Saturday, February 27, 2010

EW: Book Retrospective

Entertainment Weekly is celebrating its 20th anniversary this week! It's hard to believe the rag rack staple is so young. I've been reading Entertainment Weekly for somewhere around five-years now with only momentary punctuations of unsubscription, and yesterday I cleaned out my closet to find full year or twos worth dating back to around 2005. It felt like the stars were aligning, so I thought I'd plow through the book reviews from five years past, and share some retrospective observations, quotes and ironies.

July 22nd, 2005: Before hitting super-star status with The Road, the review for Cormac McCarthy's No Country For Old Men gets buried behind reviews for a bunch of books no one remembers.

September 9th, 2005: The late Marlon Brando and Donald Cammell's Fan-Tan is released, despite both authors having had lost interest in it years before and being dead. EW said "surely the story behind the story is the only story worth telling in Fan-Tan,". They gave it a nice, fat D.

September 30th, 2005: Julie & Julia by foul-mouthed Julie Powell comes out and grades an A. Later gets adapted into a movie that doesn't make sense because Julie Powell is a bit of a bitch, and Amy Adams isn't.

December 16th, 2005: EW runs an article that begins "Who ever said books were supposed to be cheap?", and follows with a list of impressive, pricey coffee-table tomes. Oh, 2005.

December 30th/June 6th, 2005/06: Best of 2005 Fiction list doesn't include Pulitzer winning Gilead by Marylnne Robinson, or Hugo winning Jonathan Strange & Mr. Norrell by Susanna Clarke.

January 13th, 2006: EW runs an article on Brooklyn native Paul Auster whom I decided today I would read next, and for the first time. The article details Auster's interest in astronomical coincidences. The article ends mentioning what day "Paul Auster Day" is in Brooklyn. It's February 27th. Today.

March 17th, 2006: With the release of Macaulay Culkin's Junior, EW includes a ranking of other celebrity novels, which they did sometime in 2009 with another celebrity release, making me wonder how many times EW has recycled such devices.

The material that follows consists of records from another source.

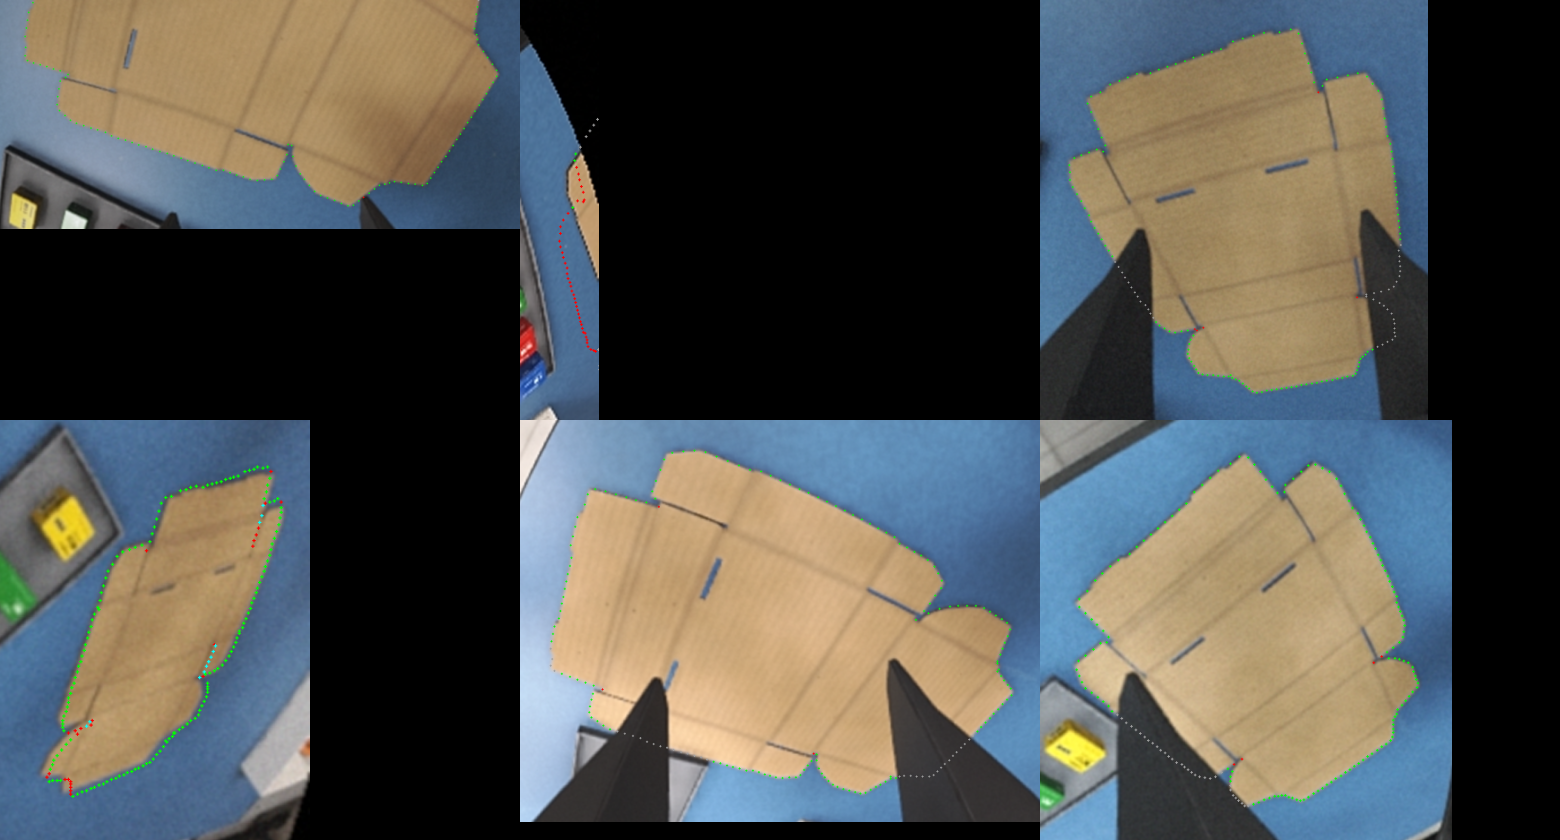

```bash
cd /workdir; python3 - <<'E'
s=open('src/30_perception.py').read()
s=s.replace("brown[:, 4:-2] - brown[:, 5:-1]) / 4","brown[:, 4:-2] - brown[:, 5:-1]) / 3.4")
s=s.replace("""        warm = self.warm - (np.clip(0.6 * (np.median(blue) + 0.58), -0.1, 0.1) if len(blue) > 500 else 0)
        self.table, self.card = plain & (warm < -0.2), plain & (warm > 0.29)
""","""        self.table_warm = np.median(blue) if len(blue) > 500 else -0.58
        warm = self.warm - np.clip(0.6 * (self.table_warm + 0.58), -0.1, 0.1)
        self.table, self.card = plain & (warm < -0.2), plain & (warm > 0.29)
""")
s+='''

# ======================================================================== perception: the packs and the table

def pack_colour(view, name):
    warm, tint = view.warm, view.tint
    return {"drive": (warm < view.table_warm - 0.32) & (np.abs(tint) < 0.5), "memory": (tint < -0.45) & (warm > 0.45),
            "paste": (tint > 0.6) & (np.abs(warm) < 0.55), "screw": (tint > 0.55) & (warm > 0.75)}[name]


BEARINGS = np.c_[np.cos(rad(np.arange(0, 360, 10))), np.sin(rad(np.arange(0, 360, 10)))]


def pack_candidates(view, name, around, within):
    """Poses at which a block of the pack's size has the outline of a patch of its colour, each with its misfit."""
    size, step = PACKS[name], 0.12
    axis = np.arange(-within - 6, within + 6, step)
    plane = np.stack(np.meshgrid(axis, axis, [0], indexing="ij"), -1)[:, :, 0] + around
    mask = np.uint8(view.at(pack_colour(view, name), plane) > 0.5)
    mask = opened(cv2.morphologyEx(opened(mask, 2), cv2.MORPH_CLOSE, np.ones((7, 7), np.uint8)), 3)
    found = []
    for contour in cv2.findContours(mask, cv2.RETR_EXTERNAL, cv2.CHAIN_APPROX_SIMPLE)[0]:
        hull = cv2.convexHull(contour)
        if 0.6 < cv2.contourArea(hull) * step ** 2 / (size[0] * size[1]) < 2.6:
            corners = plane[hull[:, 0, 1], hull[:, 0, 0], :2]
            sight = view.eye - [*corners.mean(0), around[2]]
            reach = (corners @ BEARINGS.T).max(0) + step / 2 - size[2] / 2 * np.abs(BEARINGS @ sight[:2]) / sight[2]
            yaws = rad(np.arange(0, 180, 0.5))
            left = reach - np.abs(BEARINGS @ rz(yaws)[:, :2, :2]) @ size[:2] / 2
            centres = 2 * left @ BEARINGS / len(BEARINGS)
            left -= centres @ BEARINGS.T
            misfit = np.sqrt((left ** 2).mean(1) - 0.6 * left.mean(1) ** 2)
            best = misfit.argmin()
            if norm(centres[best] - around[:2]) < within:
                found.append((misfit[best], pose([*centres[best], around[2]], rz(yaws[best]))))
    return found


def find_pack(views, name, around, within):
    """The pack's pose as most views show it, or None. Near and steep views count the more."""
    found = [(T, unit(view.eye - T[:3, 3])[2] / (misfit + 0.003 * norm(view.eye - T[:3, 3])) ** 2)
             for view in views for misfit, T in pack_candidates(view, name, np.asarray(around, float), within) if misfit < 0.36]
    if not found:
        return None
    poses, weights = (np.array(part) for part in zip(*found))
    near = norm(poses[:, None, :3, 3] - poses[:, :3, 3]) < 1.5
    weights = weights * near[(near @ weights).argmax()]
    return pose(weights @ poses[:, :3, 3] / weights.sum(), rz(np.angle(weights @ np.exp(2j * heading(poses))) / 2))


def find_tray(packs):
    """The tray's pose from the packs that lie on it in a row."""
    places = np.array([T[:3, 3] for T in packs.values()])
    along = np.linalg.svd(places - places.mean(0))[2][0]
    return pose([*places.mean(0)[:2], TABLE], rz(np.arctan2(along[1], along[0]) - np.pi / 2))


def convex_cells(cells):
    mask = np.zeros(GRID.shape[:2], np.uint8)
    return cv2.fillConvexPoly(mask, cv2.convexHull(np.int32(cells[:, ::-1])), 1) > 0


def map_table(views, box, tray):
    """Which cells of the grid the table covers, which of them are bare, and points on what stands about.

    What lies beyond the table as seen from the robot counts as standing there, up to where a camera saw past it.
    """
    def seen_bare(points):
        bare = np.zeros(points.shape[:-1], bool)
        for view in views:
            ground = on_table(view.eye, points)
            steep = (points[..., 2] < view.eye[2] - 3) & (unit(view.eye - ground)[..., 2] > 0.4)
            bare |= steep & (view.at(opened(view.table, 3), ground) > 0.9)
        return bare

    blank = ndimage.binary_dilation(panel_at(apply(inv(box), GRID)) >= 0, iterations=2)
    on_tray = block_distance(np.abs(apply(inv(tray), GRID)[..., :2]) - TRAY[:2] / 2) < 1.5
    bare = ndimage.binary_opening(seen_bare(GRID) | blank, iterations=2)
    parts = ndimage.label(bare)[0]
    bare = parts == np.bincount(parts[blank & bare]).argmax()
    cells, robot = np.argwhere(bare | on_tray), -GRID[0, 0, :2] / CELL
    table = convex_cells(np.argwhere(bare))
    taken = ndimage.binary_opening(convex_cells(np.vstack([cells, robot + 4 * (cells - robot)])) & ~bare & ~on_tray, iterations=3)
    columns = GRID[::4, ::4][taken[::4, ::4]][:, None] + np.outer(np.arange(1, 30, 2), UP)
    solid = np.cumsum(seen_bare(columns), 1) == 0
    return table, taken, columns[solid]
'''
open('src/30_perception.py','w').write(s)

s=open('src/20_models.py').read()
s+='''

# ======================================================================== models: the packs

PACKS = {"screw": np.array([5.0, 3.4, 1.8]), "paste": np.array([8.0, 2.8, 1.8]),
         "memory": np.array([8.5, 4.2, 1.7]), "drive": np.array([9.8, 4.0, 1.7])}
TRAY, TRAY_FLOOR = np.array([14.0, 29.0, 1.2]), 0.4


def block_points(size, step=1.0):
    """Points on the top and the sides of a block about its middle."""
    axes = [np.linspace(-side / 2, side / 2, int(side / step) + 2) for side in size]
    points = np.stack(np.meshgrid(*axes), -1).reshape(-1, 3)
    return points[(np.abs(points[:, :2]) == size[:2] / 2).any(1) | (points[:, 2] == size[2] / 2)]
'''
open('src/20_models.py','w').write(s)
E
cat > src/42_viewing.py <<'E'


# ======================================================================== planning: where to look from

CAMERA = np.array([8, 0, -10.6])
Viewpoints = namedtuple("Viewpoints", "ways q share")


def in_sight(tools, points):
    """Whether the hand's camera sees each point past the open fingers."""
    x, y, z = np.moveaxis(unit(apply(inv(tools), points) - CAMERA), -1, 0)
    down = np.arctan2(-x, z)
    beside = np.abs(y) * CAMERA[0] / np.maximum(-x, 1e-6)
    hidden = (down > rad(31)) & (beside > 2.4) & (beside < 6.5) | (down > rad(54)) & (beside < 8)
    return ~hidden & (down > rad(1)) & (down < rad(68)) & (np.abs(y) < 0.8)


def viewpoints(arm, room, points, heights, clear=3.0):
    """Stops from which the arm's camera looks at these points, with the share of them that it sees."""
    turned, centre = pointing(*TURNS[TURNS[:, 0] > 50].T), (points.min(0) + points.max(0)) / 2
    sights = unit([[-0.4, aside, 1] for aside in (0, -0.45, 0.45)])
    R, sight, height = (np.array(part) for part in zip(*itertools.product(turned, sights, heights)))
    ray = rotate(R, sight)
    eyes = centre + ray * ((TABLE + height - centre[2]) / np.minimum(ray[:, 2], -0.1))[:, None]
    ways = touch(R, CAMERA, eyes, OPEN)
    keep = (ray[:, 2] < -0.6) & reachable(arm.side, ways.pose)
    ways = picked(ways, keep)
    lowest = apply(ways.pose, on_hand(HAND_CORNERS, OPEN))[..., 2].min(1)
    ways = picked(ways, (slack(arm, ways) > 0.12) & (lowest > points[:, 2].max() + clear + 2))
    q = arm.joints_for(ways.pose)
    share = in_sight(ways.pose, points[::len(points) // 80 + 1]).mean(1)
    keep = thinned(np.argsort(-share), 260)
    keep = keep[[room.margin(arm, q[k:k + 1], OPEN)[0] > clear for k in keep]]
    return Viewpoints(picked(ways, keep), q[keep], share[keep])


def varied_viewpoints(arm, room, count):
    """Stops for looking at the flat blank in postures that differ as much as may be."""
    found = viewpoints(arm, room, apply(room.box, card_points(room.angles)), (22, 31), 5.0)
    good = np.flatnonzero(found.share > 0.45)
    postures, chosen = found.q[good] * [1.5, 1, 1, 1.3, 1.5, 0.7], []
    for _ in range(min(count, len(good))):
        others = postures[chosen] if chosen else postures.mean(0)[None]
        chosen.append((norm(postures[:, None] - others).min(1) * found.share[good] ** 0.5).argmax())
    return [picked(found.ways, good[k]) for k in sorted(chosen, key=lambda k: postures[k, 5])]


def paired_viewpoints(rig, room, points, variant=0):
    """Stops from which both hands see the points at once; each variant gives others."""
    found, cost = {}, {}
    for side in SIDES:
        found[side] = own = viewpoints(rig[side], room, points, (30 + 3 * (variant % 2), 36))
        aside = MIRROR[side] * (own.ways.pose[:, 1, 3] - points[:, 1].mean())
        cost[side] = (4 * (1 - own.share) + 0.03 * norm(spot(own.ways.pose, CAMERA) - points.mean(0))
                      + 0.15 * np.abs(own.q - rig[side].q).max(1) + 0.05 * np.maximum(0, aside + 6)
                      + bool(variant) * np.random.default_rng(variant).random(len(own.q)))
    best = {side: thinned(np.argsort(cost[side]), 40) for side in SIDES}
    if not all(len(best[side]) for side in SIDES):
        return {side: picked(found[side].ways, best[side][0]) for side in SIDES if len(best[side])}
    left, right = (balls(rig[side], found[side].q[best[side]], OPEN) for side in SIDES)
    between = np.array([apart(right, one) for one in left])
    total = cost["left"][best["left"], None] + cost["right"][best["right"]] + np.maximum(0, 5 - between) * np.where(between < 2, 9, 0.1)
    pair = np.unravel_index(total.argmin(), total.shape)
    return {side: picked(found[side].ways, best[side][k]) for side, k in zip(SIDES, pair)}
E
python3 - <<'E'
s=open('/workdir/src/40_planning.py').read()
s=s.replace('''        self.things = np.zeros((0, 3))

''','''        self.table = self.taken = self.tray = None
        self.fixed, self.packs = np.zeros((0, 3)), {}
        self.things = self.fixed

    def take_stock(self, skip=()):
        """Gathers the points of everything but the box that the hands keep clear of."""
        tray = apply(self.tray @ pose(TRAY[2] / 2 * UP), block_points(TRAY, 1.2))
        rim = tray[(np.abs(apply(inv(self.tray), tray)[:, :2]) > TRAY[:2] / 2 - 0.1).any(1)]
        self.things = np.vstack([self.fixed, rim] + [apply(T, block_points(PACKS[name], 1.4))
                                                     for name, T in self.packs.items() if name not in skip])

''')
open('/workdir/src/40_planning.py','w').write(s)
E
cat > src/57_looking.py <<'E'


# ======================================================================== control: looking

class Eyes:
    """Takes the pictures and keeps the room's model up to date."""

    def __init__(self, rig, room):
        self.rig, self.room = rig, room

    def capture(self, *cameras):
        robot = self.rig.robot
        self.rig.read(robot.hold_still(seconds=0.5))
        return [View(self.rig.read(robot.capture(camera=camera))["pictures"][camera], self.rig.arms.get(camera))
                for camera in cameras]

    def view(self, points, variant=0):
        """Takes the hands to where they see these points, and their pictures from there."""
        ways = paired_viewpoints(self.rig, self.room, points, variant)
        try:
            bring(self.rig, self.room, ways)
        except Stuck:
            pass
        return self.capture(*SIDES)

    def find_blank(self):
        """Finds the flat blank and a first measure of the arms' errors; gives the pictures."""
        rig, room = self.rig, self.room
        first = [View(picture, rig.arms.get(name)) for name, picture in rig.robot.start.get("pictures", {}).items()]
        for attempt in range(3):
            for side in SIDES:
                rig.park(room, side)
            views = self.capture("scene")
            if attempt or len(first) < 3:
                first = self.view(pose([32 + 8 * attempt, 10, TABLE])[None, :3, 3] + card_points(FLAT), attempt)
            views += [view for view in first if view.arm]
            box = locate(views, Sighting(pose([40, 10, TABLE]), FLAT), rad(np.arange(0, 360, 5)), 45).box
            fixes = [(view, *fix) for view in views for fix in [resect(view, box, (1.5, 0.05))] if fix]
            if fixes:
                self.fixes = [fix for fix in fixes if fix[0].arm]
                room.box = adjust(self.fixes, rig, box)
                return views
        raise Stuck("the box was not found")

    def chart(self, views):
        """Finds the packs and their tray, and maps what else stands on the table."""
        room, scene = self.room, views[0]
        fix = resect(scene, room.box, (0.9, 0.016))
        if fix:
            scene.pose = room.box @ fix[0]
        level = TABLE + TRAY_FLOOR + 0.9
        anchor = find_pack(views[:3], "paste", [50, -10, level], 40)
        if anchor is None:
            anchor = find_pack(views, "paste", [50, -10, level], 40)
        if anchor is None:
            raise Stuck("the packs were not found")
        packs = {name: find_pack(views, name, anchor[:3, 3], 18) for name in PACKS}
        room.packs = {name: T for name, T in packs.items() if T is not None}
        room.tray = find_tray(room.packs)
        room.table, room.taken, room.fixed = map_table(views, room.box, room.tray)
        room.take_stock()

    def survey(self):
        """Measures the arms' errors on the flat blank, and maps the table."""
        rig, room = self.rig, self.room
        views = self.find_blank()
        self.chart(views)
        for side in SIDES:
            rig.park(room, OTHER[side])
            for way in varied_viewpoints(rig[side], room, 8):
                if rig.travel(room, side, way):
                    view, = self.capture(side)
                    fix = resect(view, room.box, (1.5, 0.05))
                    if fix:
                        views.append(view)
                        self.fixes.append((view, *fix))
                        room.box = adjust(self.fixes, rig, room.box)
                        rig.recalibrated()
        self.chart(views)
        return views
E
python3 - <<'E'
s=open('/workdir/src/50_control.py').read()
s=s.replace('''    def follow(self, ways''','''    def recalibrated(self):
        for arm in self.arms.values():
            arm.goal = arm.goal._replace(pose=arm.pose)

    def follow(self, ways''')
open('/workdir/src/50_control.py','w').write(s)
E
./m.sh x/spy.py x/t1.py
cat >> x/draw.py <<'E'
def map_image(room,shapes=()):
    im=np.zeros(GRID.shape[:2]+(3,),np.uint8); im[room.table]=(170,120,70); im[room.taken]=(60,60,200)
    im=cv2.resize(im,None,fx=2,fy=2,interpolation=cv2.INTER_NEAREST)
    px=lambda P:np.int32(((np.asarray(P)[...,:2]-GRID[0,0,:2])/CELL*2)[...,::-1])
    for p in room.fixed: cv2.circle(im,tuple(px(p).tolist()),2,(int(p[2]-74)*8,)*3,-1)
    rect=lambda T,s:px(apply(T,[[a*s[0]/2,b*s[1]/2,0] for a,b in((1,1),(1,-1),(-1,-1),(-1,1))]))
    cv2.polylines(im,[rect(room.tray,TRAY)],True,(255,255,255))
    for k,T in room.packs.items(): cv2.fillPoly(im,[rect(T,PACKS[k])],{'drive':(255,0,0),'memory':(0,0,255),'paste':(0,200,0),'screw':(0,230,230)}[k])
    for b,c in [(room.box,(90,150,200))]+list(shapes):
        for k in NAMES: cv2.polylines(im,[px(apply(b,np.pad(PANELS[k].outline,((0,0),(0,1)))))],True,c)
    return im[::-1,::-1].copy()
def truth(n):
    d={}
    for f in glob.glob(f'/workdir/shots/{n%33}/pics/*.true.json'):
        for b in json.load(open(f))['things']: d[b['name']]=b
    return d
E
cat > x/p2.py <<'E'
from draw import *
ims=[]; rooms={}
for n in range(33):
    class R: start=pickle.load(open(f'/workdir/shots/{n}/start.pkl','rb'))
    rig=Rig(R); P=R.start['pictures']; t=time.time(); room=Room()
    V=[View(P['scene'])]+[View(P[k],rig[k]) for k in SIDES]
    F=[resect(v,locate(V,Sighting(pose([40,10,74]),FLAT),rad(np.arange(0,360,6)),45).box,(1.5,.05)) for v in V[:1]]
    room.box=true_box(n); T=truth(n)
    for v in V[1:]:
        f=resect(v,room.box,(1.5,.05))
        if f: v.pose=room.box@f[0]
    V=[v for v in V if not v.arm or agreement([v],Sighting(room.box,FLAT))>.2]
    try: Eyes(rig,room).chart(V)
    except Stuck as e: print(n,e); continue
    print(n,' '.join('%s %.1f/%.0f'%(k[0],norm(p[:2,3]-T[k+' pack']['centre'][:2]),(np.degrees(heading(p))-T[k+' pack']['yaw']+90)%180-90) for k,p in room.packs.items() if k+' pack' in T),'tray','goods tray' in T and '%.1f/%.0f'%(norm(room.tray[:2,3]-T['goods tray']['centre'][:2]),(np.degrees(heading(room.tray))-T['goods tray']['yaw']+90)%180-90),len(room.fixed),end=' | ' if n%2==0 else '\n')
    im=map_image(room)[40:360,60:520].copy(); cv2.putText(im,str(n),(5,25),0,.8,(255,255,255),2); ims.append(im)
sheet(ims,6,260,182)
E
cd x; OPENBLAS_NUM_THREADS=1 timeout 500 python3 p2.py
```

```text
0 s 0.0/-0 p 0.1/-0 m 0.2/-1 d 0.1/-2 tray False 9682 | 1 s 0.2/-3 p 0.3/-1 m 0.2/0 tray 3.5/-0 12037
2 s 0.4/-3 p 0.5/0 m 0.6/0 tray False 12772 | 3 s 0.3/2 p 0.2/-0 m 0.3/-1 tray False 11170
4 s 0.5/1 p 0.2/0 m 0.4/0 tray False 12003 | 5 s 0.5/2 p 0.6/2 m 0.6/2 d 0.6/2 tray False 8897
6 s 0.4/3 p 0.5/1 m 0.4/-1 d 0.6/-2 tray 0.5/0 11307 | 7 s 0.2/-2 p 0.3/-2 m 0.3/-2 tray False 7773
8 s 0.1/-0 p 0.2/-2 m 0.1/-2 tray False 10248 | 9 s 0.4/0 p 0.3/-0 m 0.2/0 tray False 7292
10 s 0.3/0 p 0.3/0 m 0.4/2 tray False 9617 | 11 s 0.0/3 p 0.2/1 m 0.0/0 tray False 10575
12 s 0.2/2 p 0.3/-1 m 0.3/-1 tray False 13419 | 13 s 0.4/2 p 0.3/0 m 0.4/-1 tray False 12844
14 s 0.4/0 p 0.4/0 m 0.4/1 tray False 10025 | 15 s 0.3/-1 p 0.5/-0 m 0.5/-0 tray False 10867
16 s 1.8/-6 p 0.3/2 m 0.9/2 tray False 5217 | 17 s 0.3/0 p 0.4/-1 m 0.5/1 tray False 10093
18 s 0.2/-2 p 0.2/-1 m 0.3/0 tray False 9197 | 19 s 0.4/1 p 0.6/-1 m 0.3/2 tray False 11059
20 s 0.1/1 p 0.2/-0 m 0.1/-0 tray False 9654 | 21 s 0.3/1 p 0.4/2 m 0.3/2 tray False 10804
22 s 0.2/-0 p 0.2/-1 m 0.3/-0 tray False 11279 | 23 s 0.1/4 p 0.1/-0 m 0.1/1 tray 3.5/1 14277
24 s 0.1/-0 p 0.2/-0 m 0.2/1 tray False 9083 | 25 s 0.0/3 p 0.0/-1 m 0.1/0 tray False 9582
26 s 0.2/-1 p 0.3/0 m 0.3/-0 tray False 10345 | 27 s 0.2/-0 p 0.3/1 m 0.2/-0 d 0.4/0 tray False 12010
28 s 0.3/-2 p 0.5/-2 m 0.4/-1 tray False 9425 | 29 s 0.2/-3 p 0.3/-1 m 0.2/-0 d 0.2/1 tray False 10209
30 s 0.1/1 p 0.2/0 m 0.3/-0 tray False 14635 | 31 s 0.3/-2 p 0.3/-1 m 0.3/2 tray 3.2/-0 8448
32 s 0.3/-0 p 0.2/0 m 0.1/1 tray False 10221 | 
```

March 24th, 2006: A Da Vinci Code imitator, Javier Sierra's The Secret Supper, trumps new releases by Christopher Moore and Colson Whitehead for the feature review. Early March 2006 marked an additional 5 million copy printing of the Da Vinci Code, and feature on Sierra is a testament to the fever the country was in over Dan Brown. Sierra's book also went on to be a best seller.

June 9th, 2006: Sara Gruin's best seller Water For Elephants gets graded a B, and takes a backseat to John Updike's second-to-last novel Terrorist (C+): Yet another post-9/11 novel. Is it any wonder why Terrorist clung to the discount shelves?

July 29th, 2006: Eragon author Christopher Paolini reviews the sixth installment in the Harry Potter series, The Half-Blood Prince. Because he's an expert on good young adult fiction?

I can't even tell you how many hours this blog took, simple though it is. Having looked through all of these, I can tell you a movie retrospective would be ripe for the picking. Oh, so very ripe. Should I? Hm.